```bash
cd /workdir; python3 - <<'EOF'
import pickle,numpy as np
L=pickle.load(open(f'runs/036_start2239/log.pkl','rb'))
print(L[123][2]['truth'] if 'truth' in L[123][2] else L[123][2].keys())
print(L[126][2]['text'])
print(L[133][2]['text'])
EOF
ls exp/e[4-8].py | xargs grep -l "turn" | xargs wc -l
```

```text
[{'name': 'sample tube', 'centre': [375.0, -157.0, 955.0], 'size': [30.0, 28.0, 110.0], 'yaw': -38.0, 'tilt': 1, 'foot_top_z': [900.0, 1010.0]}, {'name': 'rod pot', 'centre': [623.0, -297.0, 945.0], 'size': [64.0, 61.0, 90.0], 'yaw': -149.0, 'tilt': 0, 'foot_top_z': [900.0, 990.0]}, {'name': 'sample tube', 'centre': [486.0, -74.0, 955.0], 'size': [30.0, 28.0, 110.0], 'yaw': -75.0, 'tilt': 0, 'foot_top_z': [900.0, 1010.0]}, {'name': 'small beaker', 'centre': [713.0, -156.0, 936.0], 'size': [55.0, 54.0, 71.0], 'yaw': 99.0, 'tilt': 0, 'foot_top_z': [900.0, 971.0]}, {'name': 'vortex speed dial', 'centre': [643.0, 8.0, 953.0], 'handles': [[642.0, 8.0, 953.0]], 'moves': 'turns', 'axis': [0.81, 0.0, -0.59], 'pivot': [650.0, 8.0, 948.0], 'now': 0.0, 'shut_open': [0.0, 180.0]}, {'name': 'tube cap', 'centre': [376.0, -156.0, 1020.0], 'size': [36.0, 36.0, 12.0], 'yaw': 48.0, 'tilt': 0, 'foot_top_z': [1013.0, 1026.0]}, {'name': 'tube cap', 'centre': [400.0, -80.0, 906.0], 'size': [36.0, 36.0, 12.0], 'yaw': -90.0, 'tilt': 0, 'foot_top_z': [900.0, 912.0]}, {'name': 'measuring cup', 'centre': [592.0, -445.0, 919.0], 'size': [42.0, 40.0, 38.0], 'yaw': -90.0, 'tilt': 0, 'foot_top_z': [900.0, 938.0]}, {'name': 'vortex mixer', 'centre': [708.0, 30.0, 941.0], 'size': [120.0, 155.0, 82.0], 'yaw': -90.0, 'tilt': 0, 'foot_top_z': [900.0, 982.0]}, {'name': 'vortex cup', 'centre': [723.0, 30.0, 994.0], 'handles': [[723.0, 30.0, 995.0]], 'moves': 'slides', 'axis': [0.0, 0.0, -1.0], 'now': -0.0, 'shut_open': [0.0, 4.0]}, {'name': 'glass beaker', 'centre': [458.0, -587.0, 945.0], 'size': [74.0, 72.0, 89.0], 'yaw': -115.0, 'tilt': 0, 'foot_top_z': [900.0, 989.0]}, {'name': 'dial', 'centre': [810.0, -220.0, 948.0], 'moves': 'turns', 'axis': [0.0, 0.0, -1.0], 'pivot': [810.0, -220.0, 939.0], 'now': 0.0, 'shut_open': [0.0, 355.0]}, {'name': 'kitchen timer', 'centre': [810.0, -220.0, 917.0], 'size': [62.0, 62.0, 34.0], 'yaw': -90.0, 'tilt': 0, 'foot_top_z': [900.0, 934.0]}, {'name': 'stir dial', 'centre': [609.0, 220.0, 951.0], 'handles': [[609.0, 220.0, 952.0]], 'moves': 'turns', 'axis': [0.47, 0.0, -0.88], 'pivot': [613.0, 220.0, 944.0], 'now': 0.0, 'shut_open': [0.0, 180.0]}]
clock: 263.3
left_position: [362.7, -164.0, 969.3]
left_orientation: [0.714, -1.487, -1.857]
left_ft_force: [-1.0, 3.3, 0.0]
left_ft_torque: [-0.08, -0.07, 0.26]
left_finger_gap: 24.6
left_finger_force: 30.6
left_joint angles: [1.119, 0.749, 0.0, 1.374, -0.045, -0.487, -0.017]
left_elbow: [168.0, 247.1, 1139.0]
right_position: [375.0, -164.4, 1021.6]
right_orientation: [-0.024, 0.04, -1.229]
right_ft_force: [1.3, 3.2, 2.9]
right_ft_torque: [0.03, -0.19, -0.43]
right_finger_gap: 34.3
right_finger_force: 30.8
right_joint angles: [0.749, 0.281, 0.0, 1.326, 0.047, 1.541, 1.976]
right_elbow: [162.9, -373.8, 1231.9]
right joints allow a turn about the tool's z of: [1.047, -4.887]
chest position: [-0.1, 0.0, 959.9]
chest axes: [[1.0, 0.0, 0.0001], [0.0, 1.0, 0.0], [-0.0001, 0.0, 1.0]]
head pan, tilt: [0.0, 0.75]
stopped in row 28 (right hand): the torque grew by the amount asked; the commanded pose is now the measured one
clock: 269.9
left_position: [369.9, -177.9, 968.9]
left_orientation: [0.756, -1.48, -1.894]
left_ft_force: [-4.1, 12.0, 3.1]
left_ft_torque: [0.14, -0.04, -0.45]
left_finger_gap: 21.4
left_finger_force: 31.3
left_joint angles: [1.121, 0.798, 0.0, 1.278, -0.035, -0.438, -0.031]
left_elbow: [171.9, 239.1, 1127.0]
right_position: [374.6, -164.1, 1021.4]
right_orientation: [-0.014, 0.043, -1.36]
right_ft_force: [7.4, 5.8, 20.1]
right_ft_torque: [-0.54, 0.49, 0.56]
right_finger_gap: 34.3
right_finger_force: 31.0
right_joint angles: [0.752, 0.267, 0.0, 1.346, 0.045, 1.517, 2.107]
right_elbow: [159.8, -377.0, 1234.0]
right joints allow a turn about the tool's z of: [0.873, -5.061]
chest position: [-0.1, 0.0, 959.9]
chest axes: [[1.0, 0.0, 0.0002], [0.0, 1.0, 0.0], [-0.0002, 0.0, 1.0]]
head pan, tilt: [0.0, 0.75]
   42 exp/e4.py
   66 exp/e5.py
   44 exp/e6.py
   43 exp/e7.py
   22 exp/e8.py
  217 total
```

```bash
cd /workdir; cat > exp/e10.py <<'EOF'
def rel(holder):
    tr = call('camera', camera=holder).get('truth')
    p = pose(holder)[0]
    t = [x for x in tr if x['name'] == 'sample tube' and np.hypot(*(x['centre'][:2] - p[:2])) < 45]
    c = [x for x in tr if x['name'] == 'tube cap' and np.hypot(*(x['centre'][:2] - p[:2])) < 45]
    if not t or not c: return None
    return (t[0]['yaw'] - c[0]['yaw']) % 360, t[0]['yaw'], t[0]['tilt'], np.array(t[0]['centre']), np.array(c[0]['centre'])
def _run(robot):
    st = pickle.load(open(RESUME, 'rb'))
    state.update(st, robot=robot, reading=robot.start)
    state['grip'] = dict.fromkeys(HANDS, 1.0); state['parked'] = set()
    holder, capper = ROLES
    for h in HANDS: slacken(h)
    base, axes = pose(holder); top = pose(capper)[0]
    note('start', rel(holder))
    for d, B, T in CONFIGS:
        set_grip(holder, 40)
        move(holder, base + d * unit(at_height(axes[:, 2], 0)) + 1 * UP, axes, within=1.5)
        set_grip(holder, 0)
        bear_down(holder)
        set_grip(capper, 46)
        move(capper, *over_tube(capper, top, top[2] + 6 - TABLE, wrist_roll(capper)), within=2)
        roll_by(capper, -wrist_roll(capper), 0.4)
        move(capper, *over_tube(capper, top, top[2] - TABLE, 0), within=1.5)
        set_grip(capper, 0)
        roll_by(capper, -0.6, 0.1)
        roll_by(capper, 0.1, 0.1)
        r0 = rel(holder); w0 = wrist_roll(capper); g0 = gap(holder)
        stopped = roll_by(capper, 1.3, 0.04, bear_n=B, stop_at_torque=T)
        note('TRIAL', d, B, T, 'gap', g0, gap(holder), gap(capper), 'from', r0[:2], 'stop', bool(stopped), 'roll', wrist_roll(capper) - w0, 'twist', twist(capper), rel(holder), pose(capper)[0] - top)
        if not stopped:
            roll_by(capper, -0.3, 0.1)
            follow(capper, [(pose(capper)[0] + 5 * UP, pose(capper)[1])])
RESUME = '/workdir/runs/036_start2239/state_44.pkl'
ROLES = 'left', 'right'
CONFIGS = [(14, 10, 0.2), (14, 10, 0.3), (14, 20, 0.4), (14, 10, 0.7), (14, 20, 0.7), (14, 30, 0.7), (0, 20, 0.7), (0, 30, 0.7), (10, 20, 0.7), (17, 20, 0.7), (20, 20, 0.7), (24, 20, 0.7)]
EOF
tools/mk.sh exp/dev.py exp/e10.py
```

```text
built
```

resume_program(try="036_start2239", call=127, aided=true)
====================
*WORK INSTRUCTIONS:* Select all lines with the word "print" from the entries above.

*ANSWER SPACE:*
print(L[123][2]['truth'] if 'truth' in L[123][2] else L[123][2].keys())
print(L[126][2]['text'])
print(L[133][2]['text'])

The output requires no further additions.